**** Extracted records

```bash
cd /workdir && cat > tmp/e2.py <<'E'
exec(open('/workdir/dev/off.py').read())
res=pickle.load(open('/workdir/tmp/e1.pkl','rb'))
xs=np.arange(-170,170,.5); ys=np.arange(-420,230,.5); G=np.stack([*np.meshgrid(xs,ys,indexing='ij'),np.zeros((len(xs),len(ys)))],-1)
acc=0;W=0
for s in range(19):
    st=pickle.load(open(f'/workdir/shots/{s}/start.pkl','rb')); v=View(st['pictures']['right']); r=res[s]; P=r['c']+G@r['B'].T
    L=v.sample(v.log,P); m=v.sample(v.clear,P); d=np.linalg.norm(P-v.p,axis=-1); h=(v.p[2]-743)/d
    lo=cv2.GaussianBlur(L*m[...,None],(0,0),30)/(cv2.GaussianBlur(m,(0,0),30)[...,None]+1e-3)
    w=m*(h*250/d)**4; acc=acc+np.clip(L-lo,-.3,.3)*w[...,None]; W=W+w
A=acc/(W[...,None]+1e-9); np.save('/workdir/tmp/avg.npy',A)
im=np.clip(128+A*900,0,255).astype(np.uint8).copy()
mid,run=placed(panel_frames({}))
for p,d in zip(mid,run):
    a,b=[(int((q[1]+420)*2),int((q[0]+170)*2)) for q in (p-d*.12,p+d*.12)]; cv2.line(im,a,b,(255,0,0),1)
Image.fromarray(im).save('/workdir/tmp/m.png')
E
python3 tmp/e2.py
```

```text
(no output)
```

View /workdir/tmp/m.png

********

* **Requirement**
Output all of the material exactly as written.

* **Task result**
```bash
cd /workdir && cat > tmp/e2.py <<'E'
exec(open('/workdir/dev/off.py').read())
res=pickle.load(open('/workdir/tmp/e1.pkl','rb'))
xs=np.arange(-170,170,.5); ys=np.arange(-420,230,.5); G=np.stack([*np.meshgrid(xs,ys,indexing='ij'),np.zeros((len(xs),len(ys)))],-1)
acc=0;W=0
for s in range(19):
    st=pickle.load(open(f'/workdir/shots/{s}/start.pkl','rb')); v=View(st['pictures']['right']); r=res[s]; P=r['c']+G@r['B'].T
    L=v.sample(v.log,P); m=v.sample(v.clear,P); d=np.linalg.norm(P-v.p,axis=-1); h=(v.p[2]-743)/d
    lo=cv2.GaussianBlur(L*m[...,None],(0,0),30)/(cv2.GaussianBlur(m,(0,0),30)[...,None]+1e-3)
    w=m*(h*250/d)**4; acc=acc+np.clip(L-lo,-.3,.3)*w[...,None]; W=W+w
A=acc/(W[...,None]+1e-9); np.save('/workdir/tmp/avg.npy',A)
im=np.clip(128+A*900,0,255).astype(np.uint8).copy()
mid,run=placed(panel_frames({}))
for p,d in zip(mid,run):
    a,b=[(int((q[1]+420)*2),int((q[0]+170)*2)) for q in (p-d*.12,p+d*.12)]; cv2.line(im,a,b,(255,0,0),1)
Image.fromarray(im).save('/workdir/tmp/m.png')
E
python3 tmp/e2.py
```

```text
(no output)
```

View /workdir/tmp/m.png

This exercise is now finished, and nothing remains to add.